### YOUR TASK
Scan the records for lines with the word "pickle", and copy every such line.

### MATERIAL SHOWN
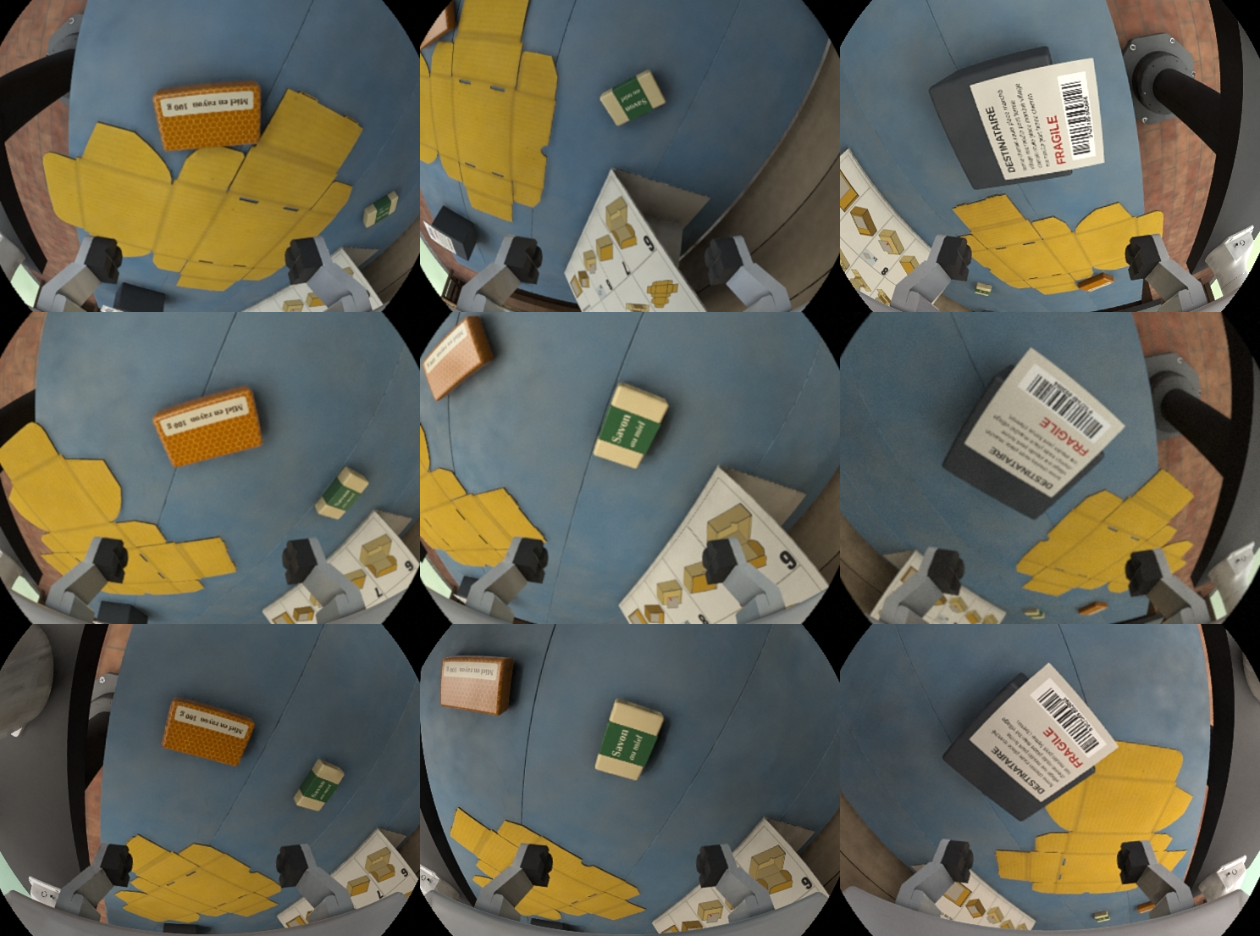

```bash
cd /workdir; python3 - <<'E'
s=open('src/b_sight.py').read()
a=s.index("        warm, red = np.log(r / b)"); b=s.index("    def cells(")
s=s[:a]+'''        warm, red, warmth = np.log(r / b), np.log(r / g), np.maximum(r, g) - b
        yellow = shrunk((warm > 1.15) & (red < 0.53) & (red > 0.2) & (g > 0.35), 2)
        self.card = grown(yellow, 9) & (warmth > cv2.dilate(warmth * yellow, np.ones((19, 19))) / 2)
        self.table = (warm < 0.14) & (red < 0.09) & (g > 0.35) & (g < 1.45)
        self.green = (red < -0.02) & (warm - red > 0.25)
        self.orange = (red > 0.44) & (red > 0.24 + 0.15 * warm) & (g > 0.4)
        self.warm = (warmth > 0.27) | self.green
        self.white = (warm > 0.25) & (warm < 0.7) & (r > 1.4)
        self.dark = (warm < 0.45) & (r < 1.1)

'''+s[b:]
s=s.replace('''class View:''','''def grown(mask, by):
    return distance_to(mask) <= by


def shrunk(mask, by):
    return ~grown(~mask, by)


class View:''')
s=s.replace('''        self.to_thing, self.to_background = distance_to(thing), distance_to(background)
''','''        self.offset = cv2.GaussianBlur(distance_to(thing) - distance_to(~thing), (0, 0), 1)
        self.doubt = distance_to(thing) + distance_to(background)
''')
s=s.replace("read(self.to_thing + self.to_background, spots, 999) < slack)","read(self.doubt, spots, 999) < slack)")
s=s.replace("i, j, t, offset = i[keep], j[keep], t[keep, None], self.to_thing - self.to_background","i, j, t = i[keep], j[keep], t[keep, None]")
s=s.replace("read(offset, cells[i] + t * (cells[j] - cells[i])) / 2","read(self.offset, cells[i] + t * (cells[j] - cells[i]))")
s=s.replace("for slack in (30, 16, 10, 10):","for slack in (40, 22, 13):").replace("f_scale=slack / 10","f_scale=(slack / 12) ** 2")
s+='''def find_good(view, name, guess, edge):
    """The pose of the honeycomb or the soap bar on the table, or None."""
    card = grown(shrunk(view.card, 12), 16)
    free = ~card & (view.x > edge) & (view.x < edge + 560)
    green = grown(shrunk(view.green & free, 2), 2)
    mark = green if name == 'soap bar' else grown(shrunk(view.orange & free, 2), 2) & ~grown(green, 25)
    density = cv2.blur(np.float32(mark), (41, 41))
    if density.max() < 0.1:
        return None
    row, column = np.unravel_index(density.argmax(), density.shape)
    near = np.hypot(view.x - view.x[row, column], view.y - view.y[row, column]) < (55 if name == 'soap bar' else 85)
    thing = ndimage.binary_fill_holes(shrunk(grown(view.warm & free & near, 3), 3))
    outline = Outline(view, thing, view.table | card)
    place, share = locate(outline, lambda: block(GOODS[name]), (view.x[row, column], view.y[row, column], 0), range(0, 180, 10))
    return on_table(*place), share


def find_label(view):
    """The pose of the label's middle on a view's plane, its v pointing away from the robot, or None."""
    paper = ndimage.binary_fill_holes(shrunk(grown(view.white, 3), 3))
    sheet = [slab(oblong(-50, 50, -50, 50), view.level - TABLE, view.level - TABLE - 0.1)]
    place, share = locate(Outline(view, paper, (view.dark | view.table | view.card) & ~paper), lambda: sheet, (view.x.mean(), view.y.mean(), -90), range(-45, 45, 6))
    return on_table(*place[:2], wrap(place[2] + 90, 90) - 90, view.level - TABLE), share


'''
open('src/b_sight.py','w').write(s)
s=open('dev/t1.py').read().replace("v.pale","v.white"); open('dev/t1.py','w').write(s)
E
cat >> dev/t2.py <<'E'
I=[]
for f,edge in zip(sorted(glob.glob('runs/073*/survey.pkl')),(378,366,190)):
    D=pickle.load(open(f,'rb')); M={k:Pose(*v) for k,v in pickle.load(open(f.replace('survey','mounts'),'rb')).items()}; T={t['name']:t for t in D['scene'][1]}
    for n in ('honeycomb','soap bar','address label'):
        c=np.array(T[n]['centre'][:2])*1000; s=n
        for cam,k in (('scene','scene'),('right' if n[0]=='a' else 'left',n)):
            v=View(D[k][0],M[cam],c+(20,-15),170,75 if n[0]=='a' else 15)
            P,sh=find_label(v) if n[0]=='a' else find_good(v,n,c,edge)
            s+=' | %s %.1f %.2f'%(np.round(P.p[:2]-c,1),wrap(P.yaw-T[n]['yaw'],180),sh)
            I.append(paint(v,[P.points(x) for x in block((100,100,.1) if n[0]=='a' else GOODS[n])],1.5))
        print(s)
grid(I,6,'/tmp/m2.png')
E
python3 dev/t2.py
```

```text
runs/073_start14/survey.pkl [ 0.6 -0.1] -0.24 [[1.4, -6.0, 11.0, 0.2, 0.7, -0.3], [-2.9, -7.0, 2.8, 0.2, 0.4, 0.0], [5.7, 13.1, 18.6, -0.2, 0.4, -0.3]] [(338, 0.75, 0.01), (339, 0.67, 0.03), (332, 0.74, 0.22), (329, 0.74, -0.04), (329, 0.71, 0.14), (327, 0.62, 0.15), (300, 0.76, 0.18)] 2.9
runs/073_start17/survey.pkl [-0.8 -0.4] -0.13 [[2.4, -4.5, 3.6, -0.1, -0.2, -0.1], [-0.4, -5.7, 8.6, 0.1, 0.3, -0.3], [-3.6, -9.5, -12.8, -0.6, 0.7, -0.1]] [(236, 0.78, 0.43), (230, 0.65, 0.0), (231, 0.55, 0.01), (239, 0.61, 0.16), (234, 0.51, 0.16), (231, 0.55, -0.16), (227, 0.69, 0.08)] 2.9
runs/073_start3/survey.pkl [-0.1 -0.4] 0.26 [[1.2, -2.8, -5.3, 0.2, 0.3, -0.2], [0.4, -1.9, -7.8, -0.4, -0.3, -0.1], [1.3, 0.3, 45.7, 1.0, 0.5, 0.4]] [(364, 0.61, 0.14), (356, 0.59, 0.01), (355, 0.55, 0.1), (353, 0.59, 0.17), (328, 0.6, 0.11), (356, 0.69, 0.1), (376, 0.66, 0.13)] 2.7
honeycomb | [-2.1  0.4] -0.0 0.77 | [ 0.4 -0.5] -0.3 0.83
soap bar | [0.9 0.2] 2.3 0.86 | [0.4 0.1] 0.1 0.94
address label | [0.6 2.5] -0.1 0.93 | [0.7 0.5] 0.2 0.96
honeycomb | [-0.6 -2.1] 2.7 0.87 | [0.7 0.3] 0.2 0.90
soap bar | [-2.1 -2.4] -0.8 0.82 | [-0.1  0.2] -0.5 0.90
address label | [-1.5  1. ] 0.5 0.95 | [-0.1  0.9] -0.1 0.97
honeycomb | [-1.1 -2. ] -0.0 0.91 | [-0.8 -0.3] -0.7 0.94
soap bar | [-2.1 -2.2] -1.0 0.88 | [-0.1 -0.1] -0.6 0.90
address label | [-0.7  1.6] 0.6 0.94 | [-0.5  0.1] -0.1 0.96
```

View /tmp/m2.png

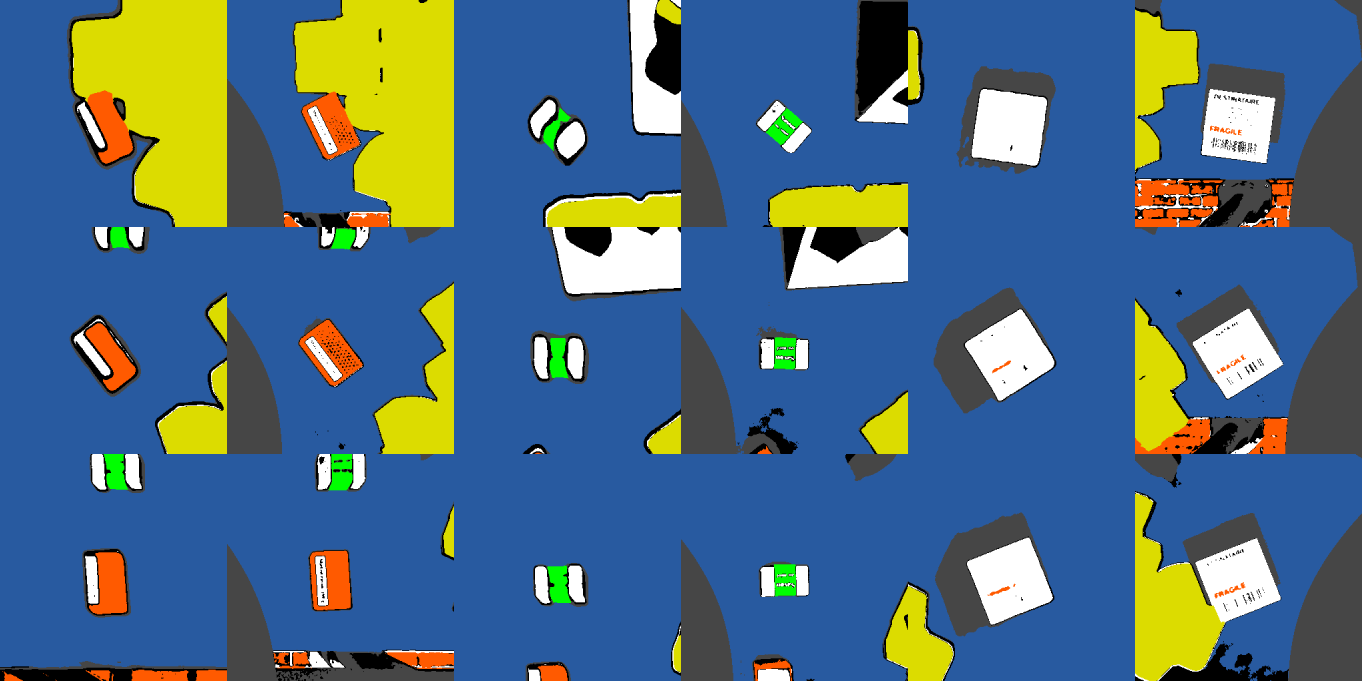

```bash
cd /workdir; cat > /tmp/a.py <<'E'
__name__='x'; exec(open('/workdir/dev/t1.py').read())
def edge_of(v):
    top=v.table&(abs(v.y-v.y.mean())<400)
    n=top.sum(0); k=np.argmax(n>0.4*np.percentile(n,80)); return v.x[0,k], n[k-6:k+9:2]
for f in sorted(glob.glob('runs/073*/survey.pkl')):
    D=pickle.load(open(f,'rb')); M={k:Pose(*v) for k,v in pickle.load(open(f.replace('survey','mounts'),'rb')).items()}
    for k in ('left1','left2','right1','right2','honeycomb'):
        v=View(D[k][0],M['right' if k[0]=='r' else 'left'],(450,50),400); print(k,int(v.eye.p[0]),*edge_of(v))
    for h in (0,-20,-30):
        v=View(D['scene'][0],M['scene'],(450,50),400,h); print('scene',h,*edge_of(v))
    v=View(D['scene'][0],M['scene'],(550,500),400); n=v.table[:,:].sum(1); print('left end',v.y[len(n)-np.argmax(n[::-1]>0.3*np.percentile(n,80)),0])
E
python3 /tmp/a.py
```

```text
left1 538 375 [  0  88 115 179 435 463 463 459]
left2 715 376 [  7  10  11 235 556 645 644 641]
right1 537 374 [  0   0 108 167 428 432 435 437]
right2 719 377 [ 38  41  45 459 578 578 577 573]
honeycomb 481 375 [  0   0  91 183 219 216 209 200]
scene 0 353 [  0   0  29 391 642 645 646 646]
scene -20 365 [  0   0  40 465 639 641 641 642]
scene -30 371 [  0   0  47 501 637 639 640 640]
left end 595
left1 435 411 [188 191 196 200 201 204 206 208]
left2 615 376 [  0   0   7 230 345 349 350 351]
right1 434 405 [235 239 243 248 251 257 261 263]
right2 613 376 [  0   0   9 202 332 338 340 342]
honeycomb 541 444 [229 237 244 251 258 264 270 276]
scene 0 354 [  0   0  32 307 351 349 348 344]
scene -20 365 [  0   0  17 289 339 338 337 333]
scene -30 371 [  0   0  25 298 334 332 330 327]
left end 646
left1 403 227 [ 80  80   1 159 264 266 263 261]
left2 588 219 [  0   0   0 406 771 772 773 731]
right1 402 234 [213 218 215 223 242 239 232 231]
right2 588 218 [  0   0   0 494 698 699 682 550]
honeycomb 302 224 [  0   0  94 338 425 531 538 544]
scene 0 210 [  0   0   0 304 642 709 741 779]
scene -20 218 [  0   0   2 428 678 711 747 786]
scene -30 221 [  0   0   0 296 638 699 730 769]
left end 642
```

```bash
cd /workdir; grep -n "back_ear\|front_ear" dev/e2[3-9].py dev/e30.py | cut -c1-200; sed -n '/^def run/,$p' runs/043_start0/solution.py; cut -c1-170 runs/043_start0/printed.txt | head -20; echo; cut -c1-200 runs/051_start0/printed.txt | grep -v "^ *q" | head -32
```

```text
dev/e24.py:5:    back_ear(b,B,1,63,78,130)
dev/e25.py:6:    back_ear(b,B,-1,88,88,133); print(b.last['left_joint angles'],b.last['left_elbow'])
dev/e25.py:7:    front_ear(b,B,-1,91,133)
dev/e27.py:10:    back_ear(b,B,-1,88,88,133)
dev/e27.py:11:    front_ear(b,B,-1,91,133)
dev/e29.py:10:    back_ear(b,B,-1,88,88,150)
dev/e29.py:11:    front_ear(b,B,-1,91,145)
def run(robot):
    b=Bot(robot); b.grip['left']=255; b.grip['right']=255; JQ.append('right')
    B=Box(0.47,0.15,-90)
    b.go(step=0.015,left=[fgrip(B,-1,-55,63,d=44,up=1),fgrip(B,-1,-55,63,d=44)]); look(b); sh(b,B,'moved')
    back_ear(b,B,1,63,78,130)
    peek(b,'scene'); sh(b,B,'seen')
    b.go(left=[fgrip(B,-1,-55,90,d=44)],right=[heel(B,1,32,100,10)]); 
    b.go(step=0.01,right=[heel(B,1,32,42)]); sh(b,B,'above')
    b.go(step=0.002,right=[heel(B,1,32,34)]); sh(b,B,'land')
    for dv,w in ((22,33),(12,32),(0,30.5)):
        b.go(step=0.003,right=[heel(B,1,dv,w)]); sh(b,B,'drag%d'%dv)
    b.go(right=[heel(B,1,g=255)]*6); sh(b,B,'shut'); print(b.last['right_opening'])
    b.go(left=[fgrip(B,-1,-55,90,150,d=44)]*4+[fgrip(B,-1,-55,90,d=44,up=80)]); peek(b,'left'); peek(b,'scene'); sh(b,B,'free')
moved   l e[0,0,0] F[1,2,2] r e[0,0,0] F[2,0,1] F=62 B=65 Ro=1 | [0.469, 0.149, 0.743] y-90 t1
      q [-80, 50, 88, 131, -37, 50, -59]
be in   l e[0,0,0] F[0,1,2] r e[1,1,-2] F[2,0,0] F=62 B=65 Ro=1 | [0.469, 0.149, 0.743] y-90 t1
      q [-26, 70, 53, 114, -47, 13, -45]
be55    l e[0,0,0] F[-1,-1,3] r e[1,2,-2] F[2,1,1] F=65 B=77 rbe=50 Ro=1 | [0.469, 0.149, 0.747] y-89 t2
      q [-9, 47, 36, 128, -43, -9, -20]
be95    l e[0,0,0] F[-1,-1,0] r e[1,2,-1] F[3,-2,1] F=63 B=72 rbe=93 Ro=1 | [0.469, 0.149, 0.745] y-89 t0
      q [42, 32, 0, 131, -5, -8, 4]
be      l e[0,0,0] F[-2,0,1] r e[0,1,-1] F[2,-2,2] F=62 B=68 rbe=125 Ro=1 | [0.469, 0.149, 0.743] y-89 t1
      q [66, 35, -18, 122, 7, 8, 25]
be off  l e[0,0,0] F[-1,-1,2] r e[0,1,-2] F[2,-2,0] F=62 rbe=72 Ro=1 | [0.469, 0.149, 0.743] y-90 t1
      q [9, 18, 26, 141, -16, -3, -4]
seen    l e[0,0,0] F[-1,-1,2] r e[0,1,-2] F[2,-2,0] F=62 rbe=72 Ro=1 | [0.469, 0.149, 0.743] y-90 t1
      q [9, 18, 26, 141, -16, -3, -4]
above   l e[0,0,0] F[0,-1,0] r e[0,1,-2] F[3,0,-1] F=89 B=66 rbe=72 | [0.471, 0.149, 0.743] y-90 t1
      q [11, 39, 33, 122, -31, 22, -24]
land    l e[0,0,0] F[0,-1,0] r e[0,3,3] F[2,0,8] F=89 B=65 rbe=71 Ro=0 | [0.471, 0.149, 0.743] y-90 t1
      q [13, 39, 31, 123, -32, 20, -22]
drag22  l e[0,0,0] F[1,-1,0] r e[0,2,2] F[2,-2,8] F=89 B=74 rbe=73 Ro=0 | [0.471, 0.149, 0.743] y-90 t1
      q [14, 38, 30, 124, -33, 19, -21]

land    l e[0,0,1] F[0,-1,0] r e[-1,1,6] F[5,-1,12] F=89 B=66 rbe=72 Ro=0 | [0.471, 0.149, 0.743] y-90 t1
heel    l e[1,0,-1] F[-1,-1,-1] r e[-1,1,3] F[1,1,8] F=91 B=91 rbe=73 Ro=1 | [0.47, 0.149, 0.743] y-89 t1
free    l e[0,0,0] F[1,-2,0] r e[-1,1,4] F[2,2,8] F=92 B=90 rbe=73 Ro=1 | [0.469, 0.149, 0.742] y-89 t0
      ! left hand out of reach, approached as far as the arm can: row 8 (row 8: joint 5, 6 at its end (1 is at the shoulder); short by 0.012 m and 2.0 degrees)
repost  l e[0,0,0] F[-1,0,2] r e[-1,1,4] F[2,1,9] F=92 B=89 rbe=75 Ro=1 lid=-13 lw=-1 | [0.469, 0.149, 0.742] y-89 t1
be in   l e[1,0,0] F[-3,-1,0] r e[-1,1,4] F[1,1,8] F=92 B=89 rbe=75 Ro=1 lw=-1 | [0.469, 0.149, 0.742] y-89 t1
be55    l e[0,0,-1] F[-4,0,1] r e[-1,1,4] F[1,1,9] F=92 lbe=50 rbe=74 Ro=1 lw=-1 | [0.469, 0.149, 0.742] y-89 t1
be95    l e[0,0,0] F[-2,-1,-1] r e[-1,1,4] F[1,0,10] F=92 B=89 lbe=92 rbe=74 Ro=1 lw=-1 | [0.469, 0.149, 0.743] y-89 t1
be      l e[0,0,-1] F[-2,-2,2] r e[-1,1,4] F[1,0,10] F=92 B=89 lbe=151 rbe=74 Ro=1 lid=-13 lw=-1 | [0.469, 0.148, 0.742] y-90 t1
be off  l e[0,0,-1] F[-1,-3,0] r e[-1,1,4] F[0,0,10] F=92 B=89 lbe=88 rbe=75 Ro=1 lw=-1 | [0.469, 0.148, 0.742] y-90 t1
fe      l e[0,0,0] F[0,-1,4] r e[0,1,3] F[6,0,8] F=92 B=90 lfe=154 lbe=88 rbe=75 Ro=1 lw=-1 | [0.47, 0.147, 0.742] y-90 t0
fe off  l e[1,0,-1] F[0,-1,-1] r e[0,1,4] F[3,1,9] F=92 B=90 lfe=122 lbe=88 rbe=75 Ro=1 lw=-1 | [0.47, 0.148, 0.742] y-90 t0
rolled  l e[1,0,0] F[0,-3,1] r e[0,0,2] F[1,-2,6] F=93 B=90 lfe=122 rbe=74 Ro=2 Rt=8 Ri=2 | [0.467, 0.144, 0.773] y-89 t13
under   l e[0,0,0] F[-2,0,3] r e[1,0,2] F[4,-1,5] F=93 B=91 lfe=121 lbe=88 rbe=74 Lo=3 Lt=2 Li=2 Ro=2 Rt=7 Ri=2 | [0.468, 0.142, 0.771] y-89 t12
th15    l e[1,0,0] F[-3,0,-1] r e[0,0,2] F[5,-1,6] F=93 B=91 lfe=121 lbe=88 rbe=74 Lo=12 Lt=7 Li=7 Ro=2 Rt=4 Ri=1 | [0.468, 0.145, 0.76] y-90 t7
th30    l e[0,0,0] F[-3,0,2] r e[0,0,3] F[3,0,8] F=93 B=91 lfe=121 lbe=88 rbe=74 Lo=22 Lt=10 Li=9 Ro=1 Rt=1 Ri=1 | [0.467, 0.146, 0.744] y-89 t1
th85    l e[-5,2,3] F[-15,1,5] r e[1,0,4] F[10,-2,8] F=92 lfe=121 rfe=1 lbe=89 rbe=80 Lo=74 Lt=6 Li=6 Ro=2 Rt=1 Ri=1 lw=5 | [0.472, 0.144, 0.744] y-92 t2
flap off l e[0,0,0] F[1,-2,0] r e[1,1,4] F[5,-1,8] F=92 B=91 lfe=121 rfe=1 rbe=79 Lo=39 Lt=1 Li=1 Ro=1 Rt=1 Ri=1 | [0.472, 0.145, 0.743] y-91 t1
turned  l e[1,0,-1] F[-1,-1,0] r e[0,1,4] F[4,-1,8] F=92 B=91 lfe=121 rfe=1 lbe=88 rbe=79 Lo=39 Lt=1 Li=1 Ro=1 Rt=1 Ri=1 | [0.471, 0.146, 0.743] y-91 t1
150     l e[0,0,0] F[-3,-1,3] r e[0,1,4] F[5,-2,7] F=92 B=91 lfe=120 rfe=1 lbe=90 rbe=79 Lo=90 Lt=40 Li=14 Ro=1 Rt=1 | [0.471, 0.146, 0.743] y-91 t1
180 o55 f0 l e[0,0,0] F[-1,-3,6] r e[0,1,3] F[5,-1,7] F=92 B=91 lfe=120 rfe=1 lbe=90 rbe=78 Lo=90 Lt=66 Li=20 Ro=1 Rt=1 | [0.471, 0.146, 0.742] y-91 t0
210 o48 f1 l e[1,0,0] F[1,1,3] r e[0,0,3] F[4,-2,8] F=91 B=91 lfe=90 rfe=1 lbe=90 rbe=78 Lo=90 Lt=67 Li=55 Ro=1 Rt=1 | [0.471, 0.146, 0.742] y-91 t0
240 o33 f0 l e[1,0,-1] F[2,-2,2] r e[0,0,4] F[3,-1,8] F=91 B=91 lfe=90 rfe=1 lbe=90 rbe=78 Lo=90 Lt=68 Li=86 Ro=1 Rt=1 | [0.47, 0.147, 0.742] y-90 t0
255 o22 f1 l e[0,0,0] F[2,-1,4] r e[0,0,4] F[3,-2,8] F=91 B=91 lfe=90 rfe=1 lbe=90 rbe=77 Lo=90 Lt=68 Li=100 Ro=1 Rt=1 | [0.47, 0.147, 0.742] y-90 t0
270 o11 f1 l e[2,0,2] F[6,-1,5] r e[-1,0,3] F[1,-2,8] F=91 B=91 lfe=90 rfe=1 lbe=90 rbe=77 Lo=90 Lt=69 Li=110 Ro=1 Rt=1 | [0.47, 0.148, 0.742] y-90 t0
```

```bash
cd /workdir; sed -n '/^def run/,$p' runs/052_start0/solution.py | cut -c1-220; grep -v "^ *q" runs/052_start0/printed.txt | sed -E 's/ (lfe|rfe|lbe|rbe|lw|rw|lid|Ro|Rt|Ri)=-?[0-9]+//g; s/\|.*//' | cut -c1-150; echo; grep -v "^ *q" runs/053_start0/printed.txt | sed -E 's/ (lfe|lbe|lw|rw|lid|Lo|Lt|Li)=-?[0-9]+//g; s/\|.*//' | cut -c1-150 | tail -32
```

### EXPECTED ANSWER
    D=pickle.load(open(f,'rb')); M={k:Pose(*v) for k,v in pickle.load(open(f.replace('survey','mounts'),'rb')).items()}; T={t['name']:t for t in D['scene'][1]}
    D=pickle.load(open(f,'rb')); M={k:Pose(*v) for k,v in pickle.load(open(f.replace('survey','mounts'),'rb')).items()}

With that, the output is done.